À pas plus mesurés, Normanville s’avance vers la tente des gouverneurs. Jacques Hertel se précipite et jette sur les épaules du coureur un manteau fastueux. Il est en fine serge de laine blanche de Fécamp, bordé d’un galon de soie pourpre. Il s’ajuste, se colle au corps souple du jeune homme. Son éclat dramatise les filets de sang qui rayent son front et ses joues. Les broussailles de la forêt n’ont pas épargné le vainqueur. Le six enfants ont suivi Jacques Hertel. Thomas Godefroy de Normanville, en souriant, soulève Charlot dans ses bras et le laisse déposer sur sa tête une couronne de laurier. Chacun des enfants offre une autre couronne qu’il enroule à son bras. En remerciement, Normanville donne l’accolade au plus petit d’entre eux, au mignon Jean-Baptiste de Repentigny.

Des applaudissements, des acclamations, des cris s’élèvent : le gouverneur s’est levé, a saisi l’épée et fait quelques pas dans la direction de l’athlète. M. de Montmagny ne peut se défendre de beaucoup d’émotion. N’a t-il pas devant lui la vaillance, la souriante témérité française ? Thomas Godefroy de Normanville, qui s’incline, robuste et gracieux, est un vrai fils de France, l’un de ces beaux paladins qui, jadis, une flamme dans les yeux, s’en allaient guerroyer le Saxon ou l’Infidèle.

Le jeune homme reçoit l’épée, salue, puis vivement, tourne à droite et vient s’agenouiller auprès de Marie Le Neuf, la priant de le ceindre de cette arme. Ce geste d’autrefois inconnu des sauvages provoquent leur enthousiasme. Ils se lèvent, sautent, pivotent sur eux-mêmes, vocifèrent. C’est un délire. Leurs manifestations sont étourdissantes.

Jean Nicolet et Olivier Le Tardif apparaissent. Ils rayonnent. Julien l’idiot les suit de près. M.  de Montmagny ne peut réprimer un soupir de soulagement à la vue des interprètes. D’un signe, il appelle Jean Nicolet et Olivier Le Tardif et les charge de la harangue aux sauvages. Les chefs des diverses tribus s’avancent déjà et demandent à être entendus.

Durant près de deux heures l’on écoute tour à tour, Huron, Montagnais, Algonquin, Nipissirinien.

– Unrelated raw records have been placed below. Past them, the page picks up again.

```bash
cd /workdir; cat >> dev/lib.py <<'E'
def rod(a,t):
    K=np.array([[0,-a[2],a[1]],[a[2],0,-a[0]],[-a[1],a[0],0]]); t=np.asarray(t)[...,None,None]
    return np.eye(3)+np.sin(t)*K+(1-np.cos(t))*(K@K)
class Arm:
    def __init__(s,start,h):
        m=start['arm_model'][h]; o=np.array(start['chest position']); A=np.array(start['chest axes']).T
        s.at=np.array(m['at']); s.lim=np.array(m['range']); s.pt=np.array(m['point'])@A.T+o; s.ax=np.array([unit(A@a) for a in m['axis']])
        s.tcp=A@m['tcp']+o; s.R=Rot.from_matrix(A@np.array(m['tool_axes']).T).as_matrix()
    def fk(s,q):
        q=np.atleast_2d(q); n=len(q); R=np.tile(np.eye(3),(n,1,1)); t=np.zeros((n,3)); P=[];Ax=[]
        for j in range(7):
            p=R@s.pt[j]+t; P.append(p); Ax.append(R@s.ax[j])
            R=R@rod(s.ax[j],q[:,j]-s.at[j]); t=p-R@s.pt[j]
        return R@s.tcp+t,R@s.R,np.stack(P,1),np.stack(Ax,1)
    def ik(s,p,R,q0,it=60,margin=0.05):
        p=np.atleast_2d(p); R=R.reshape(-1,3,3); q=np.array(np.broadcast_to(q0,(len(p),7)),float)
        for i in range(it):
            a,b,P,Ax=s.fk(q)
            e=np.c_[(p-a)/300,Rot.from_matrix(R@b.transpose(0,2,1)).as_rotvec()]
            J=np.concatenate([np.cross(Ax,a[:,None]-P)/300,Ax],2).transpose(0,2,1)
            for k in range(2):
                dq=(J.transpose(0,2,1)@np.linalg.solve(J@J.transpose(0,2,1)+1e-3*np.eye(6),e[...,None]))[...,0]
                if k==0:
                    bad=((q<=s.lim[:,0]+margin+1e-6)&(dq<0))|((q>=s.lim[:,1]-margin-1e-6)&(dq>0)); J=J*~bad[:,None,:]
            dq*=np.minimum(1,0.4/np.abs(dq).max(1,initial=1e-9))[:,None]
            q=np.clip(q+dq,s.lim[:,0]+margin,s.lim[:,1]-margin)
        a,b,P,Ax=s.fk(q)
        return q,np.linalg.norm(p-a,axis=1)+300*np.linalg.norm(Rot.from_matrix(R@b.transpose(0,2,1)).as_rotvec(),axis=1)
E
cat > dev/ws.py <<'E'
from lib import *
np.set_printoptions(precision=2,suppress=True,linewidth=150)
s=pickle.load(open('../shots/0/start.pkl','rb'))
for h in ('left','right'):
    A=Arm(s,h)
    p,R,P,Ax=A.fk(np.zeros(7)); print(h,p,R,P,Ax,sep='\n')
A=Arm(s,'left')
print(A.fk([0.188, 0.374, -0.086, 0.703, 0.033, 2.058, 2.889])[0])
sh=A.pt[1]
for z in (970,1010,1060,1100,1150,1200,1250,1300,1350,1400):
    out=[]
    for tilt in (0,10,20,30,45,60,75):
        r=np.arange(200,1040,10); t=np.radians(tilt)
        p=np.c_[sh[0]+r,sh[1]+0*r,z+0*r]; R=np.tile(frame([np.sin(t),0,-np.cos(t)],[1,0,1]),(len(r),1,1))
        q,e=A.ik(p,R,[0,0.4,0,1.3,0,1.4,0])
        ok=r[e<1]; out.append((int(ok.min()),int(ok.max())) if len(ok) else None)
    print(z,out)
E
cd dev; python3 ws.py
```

Puis, Jean Nicolet intervient habilement. Durant une longue pause du dernier orateur, il annonce que des présents et quelques provisions attendent les sauvages au fort. Cette offre alléchante a pour effet d’interrompre tout nouveau discours, et de permettre aux Français de quitter l’assemblée. On est brisé de fatigue, et abasourdi d’entendre sans répit les voix monotones ou glapissantes des sauvages.

Au fort, la fête a un succès dont les enfants devront longtemps se souvenir. Nos six petits amis joints aux bambins et aux bambines des colons prennent part à la distribution. Avec la facilité de mémoire qui distingue leur âge, ils en arrivent bientôt à prononcer quelques phrases en langue algonquine ou huronne. Joie des sauvages !… L’attitude de ces derniers démontre une admiration croissante pour les Français. « Ils ne souriront plus avec dédain à l’avenir, avouent-ils, lorsque les enfants du grand peuple de France entreront en lice avec les enfants des bois. » On se sépare aux premières étoiles.